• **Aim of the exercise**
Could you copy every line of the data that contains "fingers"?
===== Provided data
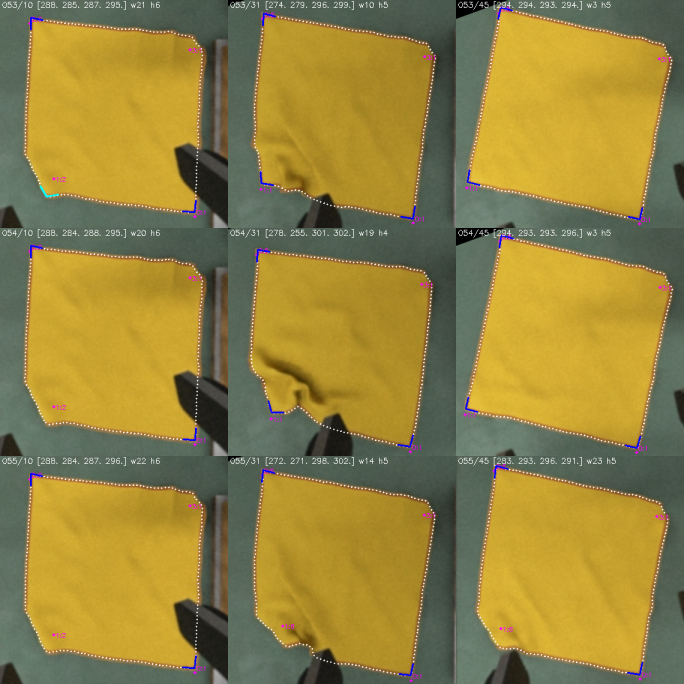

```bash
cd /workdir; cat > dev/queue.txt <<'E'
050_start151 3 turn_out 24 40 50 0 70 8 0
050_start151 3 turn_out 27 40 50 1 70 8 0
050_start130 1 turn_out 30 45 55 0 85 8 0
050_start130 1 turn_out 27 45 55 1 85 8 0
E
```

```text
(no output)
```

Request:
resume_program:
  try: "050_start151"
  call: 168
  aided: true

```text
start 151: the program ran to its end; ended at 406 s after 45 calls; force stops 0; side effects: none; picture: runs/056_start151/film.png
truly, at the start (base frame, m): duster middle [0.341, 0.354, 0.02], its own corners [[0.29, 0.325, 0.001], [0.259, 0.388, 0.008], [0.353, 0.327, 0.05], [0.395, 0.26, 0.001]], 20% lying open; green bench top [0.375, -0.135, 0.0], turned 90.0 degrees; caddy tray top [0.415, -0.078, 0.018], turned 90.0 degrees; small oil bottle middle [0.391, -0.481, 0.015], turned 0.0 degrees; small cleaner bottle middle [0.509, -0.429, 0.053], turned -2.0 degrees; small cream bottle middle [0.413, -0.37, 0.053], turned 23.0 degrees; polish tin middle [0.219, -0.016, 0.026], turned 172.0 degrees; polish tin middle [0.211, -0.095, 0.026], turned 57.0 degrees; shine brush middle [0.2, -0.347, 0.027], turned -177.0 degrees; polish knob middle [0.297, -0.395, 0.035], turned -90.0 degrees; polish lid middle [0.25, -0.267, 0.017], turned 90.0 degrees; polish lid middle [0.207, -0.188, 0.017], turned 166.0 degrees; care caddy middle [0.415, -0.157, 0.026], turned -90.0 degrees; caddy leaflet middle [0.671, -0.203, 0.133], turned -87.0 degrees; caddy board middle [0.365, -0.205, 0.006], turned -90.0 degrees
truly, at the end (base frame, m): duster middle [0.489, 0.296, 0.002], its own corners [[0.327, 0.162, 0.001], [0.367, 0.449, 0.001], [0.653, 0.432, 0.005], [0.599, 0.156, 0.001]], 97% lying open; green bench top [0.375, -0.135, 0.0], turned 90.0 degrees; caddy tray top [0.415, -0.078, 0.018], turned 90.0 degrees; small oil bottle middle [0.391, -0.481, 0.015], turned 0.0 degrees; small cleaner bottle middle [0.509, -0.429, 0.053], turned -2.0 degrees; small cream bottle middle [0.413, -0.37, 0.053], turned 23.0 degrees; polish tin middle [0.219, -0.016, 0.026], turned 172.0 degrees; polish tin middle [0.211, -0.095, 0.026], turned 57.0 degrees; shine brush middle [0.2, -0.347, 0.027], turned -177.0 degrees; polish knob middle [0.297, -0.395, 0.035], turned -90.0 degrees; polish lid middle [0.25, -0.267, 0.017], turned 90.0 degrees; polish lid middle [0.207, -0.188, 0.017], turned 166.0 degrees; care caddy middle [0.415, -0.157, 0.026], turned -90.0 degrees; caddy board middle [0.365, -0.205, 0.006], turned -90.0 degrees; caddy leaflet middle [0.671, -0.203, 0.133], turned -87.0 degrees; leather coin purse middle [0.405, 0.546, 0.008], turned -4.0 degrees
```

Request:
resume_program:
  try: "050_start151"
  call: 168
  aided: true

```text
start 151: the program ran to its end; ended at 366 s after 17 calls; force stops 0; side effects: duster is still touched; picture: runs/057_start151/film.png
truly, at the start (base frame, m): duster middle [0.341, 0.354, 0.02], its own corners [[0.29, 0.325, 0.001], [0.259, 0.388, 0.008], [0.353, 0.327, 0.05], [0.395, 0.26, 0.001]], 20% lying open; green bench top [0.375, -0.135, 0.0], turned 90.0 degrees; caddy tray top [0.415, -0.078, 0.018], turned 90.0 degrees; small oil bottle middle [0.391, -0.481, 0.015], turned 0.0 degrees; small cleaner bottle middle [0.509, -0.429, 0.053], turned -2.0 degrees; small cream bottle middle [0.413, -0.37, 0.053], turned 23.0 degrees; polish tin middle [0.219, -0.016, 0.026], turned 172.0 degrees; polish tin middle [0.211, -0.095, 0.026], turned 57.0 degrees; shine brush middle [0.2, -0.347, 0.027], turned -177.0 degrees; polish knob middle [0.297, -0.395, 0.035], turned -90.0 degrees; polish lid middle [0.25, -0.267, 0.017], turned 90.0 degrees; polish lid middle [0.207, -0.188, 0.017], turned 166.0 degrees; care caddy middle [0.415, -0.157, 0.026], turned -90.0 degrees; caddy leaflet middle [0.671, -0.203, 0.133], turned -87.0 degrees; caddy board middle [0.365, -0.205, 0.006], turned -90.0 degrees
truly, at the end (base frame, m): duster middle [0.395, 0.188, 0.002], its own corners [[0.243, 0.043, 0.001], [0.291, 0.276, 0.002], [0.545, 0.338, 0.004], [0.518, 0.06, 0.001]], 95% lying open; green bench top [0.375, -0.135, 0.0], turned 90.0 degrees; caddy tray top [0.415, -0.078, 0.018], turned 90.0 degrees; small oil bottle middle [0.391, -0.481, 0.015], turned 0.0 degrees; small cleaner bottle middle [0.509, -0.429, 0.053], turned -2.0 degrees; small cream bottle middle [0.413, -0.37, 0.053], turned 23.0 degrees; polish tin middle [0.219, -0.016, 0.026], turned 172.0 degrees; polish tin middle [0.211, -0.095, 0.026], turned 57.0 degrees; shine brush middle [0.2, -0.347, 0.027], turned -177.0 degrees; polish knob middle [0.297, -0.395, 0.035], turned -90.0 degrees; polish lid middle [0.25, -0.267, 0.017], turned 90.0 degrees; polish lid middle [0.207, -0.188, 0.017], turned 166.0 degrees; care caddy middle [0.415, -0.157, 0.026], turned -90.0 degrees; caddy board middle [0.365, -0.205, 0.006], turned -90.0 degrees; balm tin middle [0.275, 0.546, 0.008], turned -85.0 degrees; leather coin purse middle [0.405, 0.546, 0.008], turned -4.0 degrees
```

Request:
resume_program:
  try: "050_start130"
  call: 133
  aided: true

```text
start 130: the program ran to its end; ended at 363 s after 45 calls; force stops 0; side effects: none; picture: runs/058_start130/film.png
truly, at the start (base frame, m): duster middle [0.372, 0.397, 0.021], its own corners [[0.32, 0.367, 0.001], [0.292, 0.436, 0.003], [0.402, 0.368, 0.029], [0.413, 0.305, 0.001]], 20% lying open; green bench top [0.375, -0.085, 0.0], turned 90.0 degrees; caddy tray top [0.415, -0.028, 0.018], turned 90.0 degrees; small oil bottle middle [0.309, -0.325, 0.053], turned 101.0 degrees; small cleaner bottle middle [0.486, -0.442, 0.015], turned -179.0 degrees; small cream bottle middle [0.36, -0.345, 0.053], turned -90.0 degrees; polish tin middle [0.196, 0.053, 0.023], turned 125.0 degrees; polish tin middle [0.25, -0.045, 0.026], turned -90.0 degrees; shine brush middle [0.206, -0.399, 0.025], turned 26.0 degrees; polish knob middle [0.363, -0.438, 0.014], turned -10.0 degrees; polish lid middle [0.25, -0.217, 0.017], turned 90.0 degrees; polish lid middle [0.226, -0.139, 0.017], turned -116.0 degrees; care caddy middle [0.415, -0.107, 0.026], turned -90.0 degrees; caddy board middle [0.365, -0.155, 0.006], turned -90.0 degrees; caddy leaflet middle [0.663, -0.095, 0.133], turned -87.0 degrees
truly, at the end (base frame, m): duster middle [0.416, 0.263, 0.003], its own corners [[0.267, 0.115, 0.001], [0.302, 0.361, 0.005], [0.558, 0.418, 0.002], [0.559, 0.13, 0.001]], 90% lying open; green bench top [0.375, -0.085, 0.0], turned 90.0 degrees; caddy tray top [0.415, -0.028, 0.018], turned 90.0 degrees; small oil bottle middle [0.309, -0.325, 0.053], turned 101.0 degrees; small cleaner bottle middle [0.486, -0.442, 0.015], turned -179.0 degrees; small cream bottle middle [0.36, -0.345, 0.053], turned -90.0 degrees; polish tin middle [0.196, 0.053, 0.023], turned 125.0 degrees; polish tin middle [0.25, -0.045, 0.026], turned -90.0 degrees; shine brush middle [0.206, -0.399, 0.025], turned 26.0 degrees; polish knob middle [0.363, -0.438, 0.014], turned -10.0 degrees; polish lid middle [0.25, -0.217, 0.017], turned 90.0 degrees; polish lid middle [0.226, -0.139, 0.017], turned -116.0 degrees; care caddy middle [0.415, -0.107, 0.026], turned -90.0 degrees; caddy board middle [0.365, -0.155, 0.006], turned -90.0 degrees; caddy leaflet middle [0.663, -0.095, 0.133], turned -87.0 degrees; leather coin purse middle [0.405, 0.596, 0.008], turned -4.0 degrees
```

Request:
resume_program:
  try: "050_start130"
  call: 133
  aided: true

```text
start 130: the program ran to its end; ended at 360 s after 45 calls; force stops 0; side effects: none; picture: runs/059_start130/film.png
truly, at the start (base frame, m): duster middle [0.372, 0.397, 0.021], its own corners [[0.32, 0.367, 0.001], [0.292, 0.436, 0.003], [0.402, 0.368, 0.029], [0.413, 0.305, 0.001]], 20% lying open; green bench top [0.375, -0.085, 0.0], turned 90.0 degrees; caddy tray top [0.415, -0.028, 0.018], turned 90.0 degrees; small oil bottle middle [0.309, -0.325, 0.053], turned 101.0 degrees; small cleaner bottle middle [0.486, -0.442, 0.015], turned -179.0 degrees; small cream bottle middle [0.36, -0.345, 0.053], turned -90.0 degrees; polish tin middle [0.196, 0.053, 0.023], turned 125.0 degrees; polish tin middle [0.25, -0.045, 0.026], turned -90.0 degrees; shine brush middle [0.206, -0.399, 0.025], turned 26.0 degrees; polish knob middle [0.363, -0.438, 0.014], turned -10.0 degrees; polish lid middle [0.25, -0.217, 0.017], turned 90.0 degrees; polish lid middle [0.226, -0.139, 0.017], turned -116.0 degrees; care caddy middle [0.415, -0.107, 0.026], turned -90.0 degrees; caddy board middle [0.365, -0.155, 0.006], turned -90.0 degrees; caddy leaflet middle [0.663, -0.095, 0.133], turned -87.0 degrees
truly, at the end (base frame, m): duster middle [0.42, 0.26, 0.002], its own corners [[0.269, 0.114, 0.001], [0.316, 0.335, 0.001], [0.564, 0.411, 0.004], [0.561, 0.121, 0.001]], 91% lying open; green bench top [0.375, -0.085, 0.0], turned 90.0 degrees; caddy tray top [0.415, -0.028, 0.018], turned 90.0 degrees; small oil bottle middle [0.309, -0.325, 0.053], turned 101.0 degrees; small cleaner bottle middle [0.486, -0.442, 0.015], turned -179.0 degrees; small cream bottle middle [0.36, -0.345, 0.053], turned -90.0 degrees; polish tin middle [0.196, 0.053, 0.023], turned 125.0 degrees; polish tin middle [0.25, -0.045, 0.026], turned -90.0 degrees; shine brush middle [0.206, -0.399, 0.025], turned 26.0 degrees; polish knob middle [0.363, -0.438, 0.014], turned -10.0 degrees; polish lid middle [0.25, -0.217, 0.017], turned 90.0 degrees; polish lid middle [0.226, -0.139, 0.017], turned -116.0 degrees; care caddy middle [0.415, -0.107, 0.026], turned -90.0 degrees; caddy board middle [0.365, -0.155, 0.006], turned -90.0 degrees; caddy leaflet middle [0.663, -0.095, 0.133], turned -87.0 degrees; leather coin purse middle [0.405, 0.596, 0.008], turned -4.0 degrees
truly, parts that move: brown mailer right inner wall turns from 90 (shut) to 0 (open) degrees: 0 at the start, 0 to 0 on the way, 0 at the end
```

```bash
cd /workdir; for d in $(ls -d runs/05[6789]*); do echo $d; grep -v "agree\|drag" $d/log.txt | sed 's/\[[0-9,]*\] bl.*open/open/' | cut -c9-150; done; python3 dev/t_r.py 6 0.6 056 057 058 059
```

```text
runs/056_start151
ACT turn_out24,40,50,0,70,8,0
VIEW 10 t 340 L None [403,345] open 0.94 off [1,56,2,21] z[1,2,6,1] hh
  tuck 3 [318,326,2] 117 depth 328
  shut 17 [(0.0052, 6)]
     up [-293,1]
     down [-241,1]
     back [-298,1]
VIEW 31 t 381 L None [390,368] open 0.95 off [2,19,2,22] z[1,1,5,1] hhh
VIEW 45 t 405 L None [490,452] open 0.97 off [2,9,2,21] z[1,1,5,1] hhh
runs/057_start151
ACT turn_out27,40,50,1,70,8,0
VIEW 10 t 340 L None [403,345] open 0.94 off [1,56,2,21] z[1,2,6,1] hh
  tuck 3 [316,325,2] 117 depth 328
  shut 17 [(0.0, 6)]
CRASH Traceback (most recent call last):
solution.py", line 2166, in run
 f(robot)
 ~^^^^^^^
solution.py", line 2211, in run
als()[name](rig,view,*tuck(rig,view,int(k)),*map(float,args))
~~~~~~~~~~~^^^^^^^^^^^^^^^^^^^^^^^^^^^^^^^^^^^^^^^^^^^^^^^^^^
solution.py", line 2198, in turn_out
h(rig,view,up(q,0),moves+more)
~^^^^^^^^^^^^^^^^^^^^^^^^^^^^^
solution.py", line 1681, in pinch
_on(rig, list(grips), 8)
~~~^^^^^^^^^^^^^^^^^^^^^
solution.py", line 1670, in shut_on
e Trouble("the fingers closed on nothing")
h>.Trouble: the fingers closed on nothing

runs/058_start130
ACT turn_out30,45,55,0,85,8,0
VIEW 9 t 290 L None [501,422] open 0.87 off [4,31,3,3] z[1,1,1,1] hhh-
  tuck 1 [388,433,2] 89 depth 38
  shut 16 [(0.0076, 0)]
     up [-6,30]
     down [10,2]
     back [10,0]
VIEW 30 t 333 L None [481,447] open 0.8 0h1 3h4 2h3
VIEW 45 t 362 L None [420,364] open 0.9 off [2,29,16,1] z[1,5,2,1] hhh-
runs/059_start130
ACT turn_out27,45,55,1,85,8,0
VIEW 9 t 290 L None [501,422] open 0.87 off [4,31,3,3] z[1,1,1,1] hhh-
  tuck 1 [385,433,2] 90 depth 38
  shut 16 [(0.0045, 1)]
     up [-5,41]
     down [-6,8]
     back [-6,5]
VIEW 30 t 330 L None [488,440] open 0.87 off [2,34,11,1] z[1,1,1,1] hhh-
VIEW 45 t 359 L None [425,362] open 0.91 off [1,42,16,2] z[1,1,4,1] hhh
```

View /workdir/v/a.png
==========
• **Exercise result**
e Trouble("the fingers closed on nothing")
h>.Trouble: the fingers closed on nothing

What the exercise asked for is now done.